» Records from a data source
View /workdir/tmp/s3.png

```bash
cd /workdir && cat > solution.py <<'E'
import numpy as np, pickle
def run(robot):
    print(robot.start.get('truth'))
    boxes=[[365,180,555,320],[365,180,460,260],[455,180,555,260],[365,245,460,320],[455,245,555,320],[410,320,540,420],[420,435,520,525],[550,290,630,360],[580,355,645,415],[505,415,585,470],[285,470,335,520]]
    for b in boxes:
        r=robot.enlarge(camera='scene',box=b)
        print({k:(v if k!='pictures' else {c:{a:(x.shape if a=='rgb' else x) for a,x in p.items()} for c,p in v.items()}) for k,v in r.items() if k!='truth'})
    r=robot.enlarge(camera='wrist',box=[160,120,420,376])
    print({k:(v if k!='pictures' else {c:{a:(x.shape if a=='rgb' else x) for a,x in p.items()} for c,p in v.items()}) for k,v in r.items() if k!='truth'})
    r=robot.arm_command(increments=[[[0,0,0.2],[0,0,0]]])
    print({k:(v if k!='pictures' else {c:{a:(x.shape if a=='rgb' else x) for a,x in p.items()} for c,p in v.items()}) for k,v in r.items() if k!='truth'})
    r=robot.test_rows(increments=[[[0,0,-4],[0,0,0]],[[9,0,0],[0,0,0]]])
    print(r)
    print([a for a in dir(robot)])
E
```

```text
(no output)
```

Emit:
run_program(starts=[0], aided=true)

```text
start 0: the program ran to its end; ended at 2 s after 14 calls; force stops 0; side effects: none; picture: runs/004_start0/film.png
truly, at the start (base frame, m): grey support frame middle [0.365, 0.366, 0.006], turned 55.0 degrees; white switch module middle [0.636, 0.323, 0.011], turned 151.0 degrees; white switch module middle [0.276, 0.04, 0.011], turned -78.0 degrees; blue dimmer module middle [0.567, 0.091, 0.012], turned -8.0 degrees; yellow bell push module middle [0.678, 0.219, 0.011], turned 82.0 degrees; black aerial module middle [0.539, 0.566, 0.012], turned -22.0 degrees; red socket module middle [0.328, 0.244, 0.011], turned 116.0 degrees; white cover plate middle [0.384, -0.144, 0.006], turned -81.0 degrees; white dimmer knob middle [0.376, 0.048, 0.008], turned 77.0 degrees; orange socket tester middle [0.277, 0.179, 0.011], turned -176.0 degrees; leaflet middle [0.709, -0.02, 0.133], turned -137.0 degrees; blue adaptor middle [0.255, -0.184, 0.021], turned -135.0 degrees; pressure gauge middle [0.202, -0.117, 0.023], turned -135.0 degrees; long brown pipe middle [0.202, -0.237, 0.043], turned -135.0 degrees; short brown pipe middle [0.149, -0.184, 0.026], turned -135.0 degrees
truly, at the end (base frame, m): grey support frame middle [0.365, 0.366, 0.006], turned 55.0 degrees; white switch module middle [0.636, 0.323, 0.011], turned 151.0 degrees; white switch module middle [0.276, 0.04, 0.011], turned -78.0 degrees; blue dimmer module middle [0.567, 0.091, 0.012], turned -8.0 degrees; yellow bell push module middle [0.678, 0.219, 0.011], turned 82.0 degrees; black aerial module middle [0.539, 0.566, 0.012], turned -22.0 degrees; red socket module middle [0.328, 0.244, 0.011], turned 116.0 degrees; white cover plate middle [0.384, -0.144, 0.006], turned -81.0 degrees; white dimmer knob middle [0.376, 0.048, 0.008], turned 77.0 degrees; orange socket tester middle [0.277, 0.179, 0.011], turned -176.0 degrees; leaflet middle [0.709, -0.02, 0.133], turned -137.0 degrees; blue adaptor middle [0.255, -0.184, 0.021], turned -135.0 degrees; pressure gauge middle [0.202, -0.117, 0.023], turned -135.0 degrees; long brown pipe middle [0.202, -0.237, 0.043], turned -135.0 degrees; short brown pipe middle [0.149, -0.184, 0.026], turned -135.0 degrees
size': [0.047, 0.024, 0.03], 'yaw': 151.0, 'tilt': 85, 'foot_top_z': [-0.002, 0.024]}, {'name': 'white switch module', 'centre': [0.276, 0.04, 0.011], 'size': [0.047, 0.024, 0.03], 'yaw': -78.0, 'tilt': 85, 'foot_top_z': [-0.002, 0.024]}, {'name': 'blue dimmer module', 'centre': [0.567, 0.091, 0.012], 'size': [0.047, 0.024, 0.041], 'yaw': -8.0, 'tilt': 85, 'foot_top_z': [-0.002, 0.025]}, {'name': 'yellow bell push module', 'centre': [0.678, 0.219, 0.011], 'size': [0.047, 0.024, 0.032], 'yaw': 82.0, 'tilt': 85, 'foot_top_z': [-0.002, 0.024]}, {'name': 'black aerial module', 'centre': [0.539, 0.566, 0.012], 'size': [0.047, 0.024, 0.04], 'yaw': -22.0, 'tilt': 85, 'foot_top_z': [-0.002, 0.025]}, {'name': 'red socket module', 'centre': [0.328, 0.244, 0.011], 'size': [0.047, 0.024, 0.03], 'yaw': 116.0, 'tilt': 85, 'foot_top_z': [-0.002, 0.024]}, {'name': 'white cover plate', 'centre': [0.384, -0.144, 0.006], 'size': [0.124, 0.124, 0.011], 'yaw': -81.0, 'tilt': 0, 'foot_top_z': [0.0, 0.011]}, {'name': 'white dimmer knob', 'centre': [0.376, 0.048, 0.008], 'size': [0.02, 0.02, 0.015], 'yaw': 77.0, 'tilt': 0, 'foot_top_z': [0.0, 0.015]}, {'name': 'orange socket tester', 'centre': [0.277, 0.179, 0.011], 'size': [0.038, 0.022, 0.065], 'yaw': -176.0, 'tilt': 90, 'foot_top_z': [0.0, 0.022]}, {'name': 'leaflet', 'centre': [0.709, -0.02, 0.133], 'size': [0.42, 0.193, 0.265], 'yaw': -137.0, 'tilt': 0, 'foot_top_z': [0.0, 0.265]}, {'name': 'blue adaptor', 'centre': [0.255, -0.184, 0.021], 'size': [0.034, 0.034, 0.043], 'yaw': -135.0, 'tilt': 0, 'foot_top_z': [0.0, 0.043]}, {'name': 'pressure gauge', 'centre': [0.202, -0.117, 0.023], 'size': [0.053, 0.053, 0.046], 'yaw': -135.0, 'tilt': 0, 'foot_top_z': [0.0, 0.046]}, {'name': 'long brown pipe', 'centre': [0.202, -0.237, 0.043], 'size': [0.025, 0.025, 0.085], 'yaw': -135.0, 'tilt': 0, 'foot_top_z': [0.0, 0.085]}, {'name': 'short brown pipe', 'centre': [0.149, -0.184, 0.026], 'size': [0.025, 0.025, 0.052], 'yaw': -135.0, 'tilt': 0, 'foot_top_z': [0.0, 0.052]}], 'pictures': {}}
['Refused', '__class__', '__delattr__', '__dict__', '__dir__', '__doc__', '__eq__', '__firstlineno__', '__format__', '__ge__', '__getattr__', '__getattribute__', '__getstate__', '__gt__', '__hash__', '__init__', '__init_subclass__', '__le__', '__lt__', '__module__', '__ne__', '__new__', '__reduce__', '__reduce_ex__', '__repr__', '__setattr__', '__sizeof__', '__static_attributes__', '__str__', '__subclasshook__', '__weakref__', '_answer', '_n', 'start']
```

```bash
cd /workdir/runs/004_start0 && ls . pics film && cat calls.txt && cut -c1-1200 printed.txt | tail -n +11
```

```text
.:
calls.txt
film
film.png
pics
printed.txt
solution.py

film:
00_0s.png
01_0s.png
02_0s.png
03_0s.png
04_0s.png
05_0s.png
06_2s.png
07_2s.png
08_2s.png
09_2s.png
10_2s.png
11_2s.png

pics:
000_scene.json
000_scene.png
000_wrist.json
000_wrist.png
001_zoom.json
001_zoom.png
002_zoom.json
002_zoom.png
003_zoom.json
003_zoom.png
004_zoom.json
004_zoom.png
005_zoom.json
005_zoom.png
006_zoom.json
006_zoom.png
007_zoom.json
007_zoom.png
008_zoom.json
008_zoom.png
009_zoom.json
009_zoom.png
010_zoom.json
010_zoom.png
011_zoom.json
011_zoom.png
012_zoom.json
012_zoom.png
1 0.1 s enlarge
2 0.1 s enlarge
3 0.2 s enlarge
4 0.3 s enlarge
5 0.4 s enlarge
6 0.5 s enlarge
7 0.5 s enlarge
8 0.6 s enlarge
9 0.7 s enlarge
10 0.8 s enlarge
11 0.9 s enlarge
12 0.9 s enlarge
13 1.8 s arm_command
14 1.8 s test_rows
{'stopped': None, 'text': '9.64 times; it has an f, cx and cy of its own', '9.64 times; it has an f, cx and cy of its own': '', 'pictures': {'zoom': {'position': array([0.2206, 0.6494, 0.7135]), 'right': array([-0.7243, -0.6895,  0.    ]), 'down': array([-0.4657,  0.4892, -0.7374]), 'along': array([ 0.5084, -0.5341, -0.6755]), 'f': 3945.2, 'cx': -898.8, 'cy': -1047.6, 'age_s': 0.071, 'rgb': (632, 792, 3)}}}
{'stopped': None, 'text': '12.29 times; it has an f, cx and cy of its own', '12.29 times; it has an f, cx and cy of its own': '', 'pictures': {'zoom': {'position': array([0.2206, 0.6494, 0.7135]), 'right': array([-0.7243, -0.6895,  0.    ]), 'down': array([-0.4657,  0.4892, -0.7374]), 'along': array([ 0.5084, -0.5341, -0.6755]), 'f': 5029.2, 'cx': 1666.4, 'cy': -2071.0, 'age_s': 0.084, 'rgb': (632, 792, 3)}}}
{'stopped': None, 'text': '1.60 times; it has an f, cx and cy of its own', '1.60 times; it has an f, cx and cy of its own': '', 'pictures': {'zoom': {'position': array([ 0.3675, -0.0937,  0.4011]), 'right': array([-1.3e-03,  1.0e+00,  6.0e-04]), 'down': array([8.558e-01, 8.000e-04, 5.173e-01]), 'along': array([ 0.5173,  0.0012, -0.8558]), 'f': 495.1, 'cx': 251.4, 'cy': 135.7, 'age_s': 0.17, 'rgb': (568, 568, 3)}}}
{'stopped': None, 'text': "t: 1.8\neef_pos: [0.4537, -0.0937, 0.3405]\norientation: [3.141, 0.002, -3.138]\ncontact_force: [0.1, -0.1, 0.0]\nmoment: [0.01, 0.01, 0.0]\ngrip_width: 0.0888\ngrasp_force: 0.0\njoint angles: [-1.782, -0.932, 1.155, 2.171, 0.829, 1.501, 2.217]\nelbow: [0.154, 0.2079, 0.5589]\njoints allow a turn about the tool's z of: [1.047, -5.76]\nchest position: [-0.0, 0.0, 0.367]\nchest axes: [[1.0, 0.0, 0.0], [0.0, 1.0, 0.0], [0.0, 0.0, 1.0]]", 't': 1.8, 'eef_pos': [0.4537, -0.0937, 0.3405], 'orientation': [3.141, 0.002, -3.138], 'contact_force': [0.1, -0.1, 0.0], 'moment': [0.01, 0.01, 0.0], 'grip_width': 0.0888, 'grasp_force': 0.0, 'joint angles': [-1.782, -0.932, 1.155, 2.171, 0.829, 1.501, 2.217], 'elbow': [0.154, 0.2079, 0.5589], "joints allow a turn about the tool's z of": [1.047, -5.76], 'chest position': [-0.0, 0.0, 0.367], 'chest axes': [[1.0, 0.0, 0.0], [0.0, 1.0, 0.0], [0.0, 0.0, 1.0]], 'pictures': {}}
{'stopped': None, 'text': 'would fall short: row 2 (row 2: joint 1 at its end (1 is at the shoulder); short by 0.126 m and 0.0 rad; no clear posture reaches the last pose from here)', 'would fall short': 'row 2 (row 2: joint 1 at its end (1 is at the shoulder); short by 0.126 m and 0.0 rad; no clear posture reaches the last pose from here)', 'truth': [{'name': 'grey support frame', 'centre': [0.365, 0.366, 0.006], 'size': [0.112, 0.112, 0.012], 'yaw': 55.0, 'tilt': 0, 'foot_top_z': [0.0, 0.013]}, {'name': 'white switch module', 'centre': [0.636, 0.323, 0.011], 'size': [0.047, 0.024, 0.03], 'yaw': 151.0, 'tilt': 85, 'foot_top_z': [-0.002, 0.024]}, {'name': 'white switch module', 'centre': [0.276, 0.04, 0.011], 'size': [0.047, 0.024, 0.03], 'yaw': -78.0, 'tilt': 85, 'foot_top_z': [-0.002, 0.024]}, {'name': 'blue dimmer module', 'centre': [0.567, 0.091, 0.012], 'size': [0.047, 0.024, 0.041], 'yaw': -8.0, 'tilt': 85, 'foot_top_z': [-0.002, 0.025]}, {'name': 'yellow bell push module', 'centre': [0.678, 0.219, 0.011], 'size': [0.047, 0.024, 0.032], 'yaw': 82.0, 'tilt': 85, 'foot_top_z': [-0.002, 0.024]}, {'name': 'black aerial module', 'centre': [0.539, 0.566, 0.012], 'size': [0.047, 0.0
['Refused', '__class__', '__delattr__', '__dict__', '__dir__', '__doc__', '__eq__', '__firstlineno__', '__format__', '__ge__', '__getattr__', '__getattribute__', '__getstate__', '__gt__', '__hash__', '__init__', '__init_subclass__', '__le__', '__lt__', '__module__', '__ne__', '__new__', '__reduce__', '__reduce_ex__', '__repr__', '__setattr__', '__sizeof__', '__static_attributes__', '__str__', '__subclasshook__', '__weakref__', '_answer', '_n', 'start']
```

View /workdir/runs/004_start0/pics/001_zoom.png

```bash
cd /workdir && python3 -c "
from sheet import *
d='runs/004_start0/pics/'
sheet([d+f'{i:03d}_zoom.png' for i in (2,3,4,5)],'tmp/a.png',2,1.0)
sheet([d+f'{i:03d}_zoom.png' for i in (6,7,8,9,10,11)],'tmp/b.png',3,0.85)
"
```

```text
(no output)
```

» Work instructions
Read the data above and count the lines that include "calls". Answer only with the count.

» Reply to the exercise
3